Nasruddin Hoja dan Rumah yang Sesak

BIBLIOTIKA - Kampung tempat tinggal Nasruddin bisa dibilang kampung yang padat. Masyarakat yang tinggal di kampung itu rata-rata memiliki anak yang banyak, sedangkan rumah mereka rata-rata berukuran sempit.

Suatu hari, salah seorang tetangga menemui Nasruddin dan mengadukan beban pikirannya. “Kau orang yang pandai, Nasruddin,” katanya, “karenanya aku ingin meminta nasihatmu untuk masalahku. Seperti yang kau tahu, rumahku sangat kecil, sementara aku hidup dengan istri, enam orang anak, ibu istriku, juga dengan ayahku yang sudah tua. Tentu saja rumah menjadi sangat sesak. Akibatnya kami semua merasa kalau kami tak pernah merasakan ketenangan dan kebahagiaan di dalam rumah. Hidup jadi terasa ruwet dan banyak masalah…”

Setelah mendengarkan penuturan itu, Nasruddin kemudian bertanya, “Apakah kau punya kambing?”

“Tidak,” jawab tetangganya.

“Kalau begitu belilah kambing,” ujar Nasruddin. “Lalu peliharalah kambing itu di dalam rumahmu.”

Satu minggu kemudian, orang itu datang lagi kepada Nasruddin. Nasruddin langsung bertanya, “Kau sudah membeli kambing?”

“Sudah,” jawab orang itu.

“Apakah kau sekarang bahagia di dalam rumahmu?”

“Tentu saja tidak.
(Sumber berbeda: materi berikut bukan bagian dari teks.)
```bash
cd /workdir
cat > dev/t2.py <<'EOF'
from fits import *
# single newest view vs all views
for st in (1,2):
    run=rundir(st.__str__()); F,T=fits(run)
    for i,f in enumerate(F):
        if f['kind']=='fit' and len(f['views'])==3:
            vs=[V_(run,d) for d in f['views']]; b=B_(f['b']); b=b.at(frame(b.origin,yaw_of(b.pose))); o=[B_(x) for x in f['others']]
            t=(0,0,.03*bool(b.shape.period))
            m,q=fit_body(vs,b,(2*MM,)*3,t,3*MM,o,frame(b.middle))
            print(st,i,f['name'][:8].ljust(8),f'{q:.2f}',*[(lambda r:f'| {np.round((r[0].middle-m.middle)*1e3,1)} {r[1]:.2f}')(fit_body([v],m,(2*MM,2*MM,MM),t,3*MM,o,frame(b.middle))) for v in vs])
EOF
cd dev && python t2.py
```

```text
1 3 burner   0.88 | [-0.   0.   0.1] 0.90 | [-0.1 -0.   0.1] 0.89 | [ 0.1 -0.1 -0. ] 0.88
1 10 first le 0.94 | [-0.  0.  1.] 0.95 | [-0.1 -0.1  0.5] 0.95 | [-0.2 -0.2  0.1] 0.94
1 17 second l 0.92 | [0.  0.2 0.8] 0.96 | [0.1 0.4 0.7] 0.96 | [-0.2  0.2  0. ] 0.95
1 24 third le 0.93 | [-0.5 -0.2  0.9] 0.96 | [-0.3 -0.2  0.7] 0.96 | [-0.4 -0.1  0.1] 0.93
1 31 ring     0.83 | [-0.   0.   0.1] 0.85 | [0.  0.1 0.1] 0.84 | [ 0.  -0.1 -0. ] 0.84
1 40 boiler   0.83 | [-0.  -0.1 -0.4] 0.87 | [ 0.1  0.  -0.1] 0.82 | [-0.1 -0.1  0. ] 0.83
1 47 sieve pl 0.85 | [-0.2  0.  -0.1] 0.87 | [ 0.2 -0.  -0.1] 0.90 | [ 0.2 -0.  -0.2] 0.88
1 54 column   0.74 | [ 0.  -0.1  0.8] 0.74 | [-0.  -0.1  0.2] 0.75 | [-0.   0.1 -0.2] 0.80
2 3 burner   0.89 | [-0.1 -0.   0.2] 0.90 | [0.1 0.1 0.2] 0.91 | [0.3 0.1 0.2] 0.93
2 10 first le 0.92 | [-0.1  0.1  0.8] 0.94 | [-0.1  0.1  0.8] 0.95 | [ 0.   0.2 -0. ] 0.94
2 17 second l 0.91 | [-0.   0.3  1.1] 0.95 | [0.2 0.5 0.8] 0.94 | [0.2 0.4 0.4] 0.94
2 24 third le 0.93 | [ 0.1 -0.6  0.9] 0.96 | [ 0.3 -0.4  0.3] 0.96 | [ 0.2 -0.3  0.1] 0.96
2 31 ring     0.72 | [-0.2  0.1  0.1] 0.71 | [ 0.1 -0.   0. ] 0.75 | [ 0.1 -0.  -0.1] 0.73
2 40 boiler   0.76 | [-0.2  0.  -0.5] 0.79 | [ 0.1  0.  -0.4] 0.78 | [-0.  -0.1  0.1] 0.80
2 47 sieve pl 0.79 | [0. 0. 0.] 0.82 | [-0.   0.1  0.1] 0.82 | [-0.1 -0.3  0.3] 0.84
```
Rumah kami jadi bertambah sesak dengan kambing itu dan kami pun jadi merasa semakin tertekan di dalam rumah.”

“Kalau begitu,” kata Nasruddin, “belilah tujuh ekor ayam dan peliharalah ayam-ayam itu di dalam rumahmu juga.”

Kembali satu minggu kemudian orang itu datang lagi kepada Nasruddin. Kali ini dia berkata, “Nasruddin, keadaan rumahtangga kami makin kacau saja sekarang! Ada anak-anak, ada orang tua, ada kambing, ada ayam…”

“Jadi, kau belum merasa bahagia di rumahmu?” tanya Nasruddin.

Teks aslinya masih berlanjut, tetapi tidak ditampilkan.